And then there are those who work closely with forest-dependent communities across India to sustainably harvest and market forest produce to urban audiences; reminding us that conserving local ecosystems, traditional livelihoods and indigenous wisdom go hand in hand. Organisations such as the Centre for Pastoralism (CfP) work with nomadic and semi-nomadic tribes to identify and protect native breeds of livestock, and promote non-bovine dairy—mostly goat and camel milk that seem to have many takers globally, but few in India, where it’s plentiful. Now available in Tetrapacks, camel milk is yet to become Amul Kool, if you will. While weaning Indians off cow and buffalo milk has proved anything but easy so far, Vasant Saberwal, director, CfP, has an appetising plan. With over 30 kinds of high-quality cheeses in the making, he says milk, like wine, should celebrate its terroir, offering a sense of place and taste that distinguishes a Himalayan feta from a Kutchi one, or a kalari cheese of the Van Gujjars of Jammu from the chhurpi of Arunachal’s Monpa tribe.

Tender peepal leaves and Goolar ke kabab

It’s a different matter that each time an ingredient fora­ged, harvested or milked by a listed tribe finds itself on the High Tables of Urban Tastes, its virtues are almost always yoked to good health and good living. It’s as if anything that lies two degrees south of our comfort zone must always be validated by the presence of Omega 3 acids or polyphenols. If it’s not ‘exotic’ enough, why, it must be superfood, honey! In an experience economy, when gastrotourism is no longer confused for a ramble down the small intestines, why should treating constipation or bronchitis be the only incentive to eat the flowers or fruits of a Mahua tree—an ingredient forest communities across central India favour and savour? Have we ever masticated about the health benefits of meen moilee and alu posto before scubadiving into them at supper?

Growing up in Jamshedpur, I knew more about dhansak—our city and my classroom had a sizeable population of Parsis, thanks to the Tatas—than about dhuska, deep-fried balls of fermented dough. Even my friends, with names that ended with Toppo, Kujur, Murmu or Mahato, brought tiffins that looked exactly like mine. Sandwiches and cakes, paranthas and sabzis…. No one told us that the Mundas—called the Nisha-das or turmeric-eaters in the Vedas—had lent the names to many of the ancient Indian fruits and vegetables that we still find on our plates kadali (banana), panasa (jackfruit), narikela (coconut), nimbuka (lime), haridra (turmeric), and so on. Or that the Santhalis had a sweet or savoury, meaty even, pitha for every season.
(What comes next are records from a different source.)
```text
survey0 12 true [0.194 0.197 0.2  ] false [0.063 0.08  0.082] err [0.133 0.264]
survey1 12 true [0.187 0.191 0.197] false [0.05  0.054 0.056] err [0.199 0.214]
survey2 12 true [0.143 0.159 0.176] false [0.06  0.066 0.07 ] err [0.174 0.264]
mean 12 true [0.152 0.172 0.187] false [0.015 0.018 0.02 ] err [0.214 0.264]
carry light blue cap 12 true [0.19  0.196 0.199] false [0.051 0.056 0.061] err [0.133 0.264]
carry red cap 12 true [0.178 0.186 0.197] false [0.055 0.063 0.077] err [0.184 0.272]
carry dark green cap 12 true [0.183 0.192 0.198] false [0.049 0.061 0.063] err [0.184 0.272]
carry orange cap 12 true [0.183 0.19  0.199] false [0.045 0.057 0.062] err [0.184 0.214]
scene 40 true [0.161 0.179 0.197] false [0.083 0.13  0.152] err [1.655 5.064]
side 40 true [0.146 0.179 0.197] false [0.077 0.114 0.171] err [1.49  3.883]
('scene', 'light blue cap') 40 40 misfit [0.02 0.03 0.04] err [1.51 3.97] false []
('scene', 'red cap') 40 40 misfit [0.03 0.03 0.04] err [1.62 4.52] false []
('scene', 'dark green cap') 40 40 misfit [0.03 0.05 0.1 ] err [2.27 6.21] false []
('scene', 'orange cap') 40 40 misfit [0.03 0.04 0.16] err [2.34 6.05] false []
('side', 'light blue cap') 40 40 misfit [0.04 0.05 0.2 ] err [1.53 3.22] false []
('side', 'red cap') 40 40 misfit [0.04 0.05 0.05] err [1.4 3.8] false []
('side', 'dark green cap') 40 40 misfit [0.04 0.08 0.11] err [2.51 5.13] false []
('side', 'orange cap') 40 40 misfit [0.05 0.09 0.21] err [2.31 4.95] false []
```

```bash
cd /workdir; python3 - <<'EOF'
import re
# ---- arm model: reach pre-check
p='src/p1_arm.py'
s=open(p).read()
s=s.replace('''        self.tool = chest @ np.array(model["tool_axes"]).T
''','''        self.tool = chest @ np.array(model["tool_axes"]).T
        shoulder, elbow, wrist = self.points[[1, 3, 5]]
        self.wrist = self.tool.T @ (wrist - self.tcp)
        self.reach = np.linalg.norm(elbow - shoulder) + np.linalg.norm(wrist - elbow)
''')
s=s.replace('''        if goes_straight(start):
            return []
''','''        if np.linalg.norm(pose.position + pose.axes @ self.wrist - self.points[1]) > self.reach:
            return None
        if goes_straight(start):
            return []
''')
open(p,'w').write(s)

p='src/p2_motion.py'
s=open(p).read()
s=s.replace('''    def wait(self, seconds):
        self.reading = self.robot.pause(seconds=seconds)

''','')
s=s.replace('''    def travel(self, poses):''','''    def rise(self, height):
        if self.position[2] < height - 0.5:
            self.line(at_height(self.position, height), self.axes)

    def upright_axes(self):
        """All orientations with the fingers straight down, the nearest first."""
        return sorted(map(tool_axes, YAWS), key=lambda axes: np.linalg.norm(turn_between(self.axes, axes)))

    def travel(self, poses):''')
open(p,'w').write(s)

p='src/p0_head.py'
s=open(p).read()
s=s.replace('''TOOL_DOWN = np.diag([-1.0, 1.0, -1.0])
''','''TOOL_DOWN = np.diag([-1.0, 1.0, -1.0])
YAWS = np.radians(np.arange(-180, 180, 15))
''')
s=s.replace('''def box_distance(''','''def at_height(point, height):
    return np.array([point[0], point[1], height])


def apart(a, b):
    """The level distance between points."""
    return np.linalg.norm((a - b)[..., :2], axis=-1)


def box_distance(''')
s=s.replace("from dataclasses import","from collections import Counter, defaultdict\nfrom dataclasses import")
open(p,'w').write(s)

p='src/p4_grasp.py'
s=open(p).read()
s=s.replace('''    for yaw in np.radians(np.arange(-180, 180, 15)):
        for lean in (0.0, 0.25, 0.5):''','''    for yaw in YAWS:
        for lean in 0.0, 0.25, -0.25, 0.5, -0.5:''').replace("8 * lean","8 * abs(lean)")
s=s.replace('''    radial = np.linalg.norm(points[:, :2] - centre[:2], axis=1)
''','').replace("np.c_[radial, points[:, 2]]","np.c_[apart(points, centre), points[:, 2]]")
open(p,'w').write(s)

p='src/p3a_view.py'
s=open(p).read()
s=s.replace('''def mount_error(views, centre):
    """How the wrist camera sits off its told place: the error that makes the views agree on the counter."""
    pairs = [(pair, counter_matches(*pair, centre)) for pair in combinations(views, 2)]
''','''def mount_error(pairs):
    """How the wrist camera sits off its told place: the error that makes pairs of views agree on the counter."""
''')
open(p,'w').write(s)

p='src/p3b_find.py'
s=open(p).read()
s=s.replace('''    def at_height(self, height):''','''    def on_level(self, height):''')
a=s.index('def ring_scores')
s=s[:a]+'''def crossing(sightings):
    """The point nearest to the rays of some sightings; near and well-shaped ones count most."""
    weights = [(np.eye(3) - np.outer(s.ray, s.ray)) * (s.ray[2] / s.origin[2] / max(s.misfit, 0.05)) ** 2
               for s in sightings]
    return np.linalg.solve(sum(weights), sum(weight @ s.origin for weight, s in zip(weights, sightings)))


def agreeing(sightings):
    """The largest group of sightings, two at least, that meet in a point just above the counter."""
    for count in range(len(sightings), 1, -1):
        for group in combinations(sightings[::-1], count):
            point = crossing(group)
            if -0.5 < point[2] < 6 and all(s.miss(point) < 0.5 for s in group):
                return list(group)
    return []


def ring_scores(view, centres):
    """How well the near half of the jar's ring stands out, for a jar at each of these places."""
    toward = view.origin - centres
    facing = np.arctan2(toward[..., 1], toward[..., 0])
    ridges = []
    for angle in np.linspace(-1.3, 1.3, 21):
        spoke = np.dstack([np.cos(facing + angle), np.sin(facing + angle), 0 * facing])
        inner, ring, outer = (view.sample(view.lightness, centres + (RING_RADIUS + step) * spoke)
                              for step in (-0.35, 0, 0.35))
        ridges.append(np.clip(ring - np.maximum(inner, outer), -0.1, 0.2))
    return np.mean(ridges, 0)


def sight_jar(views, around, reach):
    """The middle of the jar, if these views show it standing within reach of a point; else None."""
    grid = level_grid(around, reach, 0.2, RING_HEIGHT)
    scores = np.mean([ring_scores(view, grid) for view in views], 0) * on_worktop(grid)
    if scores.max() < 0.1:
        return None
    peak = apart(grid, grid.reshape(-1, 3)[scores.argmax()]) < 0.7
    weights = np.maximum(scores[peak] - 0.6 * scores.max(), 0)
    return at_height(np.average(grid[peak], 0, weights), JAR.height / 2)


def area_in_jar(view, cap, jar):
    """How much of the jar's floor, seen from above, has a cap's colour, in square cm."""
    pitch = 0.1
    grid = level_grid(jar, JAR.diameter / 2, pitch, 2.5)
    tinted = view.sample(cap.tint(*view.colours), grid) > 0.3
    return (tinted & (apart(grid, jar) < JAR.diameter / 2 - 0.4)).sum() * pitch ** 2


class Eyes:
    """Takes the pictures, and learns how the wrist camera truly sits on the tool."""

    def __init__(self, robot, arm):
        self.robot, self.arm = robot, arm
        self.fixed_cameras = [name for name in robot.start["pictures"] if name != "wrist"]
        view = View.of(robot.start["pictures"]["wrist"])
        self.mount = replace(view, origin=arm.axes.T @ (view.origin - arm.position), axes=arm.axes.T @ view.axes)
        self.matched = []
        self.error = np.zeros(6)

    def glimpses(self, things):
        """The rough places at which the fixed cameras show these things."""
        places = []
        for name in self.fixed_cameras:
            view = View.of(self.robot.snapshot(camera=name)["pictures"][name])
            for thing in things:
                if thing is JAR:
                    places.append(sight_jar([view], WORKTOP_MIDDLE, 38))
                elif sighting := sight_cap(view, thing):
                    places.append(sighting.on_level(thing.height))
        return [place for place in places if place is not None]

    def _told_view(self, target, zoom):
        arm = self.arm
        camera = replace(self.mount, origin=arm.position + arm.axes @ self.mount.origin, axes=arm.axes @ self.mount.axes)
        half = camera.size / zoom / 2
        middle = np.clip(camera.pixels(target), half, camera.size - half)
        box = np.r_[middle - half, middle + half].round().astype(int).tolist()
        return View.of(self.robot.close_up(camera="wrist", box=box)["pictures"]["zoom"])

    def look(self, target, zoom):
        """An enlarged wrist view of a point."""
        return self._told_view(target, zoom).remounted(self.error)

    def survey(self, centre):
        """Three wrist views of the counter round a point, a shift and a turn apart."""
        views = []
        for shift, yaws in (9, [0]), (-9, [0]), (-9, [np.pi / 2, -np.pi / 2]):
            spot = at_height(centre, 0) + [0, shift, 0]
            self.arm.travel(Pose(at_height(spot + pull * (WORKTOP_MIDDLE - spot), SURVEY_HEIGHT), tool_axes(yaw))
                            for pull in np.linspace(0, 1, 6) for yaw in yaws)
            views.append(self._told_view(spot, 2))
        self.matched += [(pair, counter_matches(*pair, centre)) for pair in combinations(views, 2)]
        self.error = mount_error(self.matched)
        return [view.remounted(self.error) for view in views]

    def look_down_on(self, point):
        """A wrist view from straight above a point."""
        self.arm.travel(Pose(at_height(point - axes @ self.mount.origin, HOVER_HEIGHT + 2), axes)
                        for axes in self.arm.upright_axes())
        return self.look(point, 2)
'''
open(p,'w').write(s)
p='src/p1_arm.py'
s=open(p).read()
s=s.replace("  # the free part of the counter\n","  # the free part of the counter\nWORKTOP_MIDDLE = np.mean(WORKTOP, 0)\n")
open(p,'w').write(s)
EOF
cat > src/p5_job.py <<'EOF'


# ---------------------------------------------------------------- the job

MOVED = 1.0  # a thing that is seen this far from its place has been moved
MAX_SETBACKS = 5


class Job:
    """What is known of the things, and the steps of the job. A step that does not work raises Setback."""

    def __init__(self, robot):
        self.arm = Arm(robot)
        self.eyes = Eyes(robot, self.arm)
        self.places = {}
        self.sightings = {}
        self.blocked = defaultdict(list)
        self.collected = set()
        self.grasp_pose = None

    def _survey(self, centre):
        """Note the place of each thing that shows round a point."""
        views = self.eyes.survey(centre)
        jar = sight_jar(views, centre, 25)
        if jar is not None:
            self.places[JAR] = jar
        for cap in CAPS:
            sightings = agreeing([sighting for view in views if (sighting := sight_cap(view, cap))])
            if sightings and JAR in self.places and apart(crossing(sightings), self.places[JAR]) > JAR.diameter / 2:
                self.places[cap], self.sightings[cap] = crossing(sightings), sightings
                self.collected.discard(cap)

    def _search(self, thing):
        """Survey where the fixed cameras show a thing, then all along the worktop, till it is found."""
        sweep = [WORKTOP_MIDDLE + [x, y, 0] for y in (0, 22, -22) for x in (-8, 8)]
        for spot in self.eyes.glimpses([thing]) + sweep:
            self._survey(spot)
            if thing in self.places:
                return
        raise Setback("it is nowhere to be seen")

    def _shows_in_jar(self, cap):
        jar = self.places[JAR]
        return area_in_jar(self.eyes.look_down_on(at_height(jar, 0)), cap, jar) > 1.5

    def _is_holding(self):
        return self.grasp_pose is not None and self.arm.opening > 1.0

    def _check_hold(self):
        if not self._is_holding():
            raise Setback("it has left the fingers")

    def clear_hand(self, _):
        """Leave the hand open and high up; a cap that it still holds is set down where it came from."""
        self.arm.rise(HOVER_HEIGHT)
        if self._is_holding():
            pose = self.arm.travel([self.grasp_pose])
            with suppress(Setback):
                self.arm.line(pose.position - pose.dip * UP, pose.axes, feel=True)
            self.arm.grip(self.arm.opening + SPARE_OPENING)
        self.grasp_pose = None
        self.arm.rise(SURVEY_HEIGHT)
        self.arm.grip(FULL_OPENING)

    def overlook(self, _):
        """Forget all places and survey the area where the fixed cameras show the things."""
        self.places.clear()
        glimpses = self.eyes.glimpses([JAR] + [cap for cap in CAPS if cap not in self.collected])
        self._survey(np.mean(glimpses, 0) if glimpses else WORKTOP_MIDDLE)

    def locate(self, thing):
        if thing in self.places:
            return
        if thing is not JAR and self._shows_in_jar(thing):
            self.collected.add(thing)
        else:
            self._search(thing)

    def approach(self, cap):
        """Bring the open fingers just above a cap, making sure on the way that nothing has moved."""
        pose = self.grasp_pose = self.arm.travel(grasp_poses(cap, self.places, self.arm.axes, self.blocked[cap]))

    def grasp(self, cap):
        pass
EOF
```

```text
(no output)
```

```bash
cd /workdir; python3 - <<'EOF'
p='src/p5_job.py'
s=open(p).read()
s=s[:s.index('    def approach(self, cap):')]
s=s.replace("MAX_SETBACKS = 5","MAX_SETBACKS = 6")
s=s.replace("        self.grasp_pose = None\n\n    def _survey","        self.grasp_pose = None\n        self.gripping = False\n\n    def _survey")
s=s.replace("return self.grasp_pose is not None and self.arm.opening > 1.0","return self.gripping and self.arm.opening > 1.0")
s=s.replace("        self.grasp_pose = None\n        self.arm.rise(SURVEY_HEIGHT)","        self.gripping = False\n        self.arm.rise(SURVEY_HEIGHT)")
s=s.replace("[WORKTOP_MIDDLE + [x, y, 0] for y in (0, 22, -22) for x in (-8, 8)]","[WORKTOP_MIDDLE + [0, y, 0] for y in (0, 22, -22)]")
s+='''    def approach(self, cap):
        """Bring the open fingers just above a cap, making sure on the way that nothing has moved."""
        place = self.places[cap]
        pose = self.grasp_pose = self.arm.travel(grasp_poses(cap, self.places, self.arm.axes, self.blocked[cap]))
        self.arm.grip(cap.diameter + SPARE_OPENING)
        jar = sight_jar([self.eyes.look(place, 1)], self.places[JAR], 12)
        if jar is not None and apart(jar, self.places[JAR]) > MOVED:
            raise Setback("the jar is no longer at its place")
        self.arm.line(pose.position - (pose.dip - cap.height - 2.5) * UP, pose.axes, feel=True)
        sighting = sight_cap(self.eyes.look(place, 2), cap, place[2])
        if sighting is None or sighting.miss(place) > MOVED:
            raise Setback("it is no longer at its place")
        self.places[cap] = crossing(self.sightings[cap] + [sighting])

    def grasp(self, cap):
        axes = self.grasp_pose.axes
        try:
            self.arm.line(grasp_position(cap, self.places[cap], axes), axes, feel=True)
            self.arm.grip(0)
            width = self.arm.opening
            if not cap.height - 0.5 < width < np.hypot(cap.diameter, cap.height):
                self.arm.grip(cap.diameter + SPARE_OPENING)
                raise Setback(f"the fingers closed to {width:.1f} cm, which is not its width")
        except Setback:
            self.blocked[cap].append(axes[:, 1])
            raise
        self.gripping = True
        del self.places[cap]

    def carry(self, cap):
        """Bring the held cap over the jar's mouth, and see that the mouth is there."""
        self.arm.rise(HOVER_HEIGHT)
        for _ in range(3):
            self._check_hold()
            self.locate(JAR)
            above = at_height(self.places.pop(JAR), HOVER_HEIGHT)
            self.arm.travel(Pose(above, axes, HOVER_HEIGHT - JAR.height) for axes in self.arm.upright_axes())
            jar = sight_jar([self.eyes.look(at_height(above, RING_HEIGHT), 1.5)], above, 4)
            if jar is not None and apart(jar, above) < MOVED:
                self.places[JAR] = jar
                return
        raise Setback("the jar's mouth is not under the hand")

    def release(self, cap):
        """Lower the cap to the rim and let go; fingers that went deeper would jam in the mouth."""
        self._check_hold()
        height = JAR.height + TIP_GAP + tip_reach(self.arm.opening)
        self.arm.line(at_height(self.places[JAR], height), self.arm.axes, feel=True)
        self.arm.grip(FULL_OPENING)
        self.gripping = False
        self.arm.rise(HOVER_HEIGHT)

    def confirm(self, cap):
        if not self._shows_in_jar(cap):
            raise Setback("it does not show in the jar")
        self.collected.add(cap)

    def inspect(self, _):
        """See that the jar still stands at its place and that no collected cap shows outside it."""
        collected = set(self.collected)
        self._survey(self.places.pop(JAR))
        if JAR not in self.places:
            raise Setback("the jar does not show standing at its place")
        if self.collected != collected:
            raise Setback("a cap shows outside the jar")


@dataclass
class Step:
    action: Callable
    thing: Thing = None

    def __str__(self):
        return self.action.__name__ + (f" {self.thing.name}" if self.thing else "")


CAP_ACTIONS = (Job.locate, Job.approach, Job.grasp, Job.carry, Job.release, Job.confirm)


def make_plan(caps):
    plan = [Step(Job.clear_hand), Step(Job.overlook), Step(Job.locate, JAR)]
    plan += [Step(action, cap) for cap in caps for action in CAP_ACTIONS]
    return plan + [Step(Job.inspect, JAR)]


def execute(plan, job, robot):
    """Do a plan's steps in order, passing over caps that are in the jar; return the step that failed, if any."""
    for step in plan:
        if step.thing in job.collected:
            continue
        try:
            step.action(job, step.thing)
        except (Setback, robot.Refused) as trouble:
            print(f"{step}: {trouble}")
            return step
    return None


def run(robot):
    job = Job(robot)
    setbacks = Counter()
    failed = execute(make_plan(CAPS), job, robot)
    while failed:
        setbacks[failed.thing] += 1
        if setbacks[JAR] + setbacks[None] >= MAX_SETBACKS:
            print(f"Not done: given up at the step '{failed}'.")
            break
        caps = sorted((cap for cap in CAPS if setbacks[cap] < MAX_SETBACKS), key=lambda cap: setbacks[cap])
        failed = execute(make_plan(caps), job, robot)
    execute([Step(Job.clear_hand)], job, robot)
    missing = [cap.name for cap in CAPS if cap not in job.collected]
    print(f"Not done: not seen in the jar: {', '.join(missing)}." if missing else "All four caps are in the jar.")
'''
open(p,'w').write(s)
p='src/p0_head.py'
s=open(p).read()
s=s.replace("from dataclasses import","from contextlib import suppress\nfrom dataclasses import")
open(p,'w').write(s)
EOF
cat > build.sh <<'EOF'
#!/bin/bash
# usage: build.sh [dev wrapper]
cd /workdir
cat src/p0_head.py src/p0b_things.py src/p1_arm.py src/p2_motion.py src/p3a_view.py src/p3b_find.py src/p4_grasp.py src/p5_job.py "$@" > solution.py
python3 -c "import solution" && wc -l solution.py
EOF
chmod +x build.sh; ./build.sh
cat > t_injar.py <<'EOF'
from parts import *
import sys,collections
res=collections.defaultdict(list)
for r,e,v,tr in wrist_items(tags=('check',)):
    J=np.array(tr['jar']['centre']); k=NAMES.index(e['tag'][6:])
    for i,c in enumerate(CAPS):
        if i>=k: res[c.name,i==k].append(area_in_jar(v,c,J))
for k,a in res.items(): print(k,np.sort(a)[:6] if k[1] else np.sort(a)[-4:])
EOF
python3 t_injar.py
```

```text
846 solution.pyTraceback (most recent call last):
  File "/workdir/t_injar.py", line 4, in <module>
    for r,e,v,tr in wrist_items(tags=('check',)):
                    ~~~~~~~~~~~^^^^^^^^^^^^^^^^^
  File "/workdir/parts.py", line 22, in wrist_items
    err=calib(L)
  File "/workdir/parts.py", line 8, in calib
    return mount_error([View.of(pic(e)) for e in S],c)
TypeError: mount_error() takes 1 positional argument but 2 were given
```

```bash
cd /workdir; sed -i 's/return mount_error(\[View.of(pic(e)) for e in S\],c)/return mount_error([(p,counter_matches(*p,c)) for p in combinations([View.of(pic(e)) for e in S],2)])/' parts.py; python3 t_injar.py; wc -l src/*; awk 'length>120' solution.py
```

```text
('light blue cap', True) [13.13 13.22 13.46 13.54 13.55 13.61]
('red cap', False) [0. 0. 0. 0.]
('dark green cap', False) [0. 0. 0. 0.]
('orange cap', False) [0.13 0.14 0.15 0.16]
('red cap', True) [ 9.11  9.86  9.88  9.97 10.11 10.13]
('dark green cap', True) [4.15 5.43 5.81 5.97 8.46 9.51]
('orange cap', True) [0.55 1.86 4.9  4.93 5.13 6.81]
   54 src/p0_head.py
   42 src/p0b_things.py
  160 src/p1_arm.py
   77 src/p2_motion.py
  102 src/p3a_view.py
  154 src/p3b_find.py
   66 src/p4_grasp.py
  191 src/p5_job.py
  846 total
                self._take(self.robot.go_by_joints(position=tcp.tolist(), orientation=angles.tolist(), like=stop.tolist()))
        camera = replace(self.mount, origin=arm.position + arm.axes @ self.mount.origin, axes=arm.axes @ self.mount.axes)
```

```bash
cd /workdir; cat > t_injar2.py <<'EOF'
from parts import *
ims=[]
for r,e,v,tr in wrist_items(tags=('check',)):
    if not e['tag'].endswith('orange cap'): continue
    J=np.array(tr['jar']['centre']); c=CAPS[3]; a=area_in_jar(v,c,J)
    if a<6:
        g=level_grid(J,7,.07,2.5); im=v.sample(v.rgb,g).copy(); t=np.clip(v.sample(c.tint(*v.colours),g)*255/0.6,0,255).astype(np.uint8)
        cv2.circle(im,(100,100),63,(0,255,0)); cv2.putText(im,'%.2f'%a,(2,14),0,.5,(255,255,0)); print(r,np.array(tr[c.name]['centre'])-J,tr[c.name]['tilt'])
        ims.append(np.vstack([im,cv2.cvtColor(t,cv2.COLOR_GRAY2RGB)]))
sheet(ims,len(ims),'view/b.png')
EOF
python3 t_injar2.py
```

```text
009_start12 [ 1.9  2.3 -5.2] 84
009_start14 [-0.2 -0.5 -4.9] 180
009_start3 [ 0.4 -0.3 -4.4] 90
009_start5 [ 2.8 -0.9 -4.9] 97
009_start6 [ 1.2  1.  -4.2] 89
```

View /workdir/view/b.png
And so it was that I decided I liked Aruna Tirkey, a former development professional who set up a rare restaurant in Ranchi four years ago to mainstream Oraon, Santhal, Ho, Munda and Kharia cuisines, and create jobs for local women. She named her place Ajam Emba, or great taste in Kurukh, her mother tongue. The kind of woman who travels 200 km for her foraging adventures, Tirkey talks tirelessly about umbilical connections between taste, tradition and indigen­ous identity. Her recent foray into the forests near Gumla, in search of kukhri and rugda—seasonal fungi her mother cooked during a 10-day window every June—have only strengthened her resolve to resist the ‘gentrification’ of the indigenous kitchen. A champion of microlocal flavours, she has been building a black book of recipes few have encountered before. Relying on aromatics instead of spices, and seasonal produce, like jute flowers for the kudrung chutney, freshwater fish like buddu and ghetu, and ‘mota anaj’ (or coarse grains, steadily replaced by wheat and rice from the PDS) Tirkey is fiercely traditional in her cooking.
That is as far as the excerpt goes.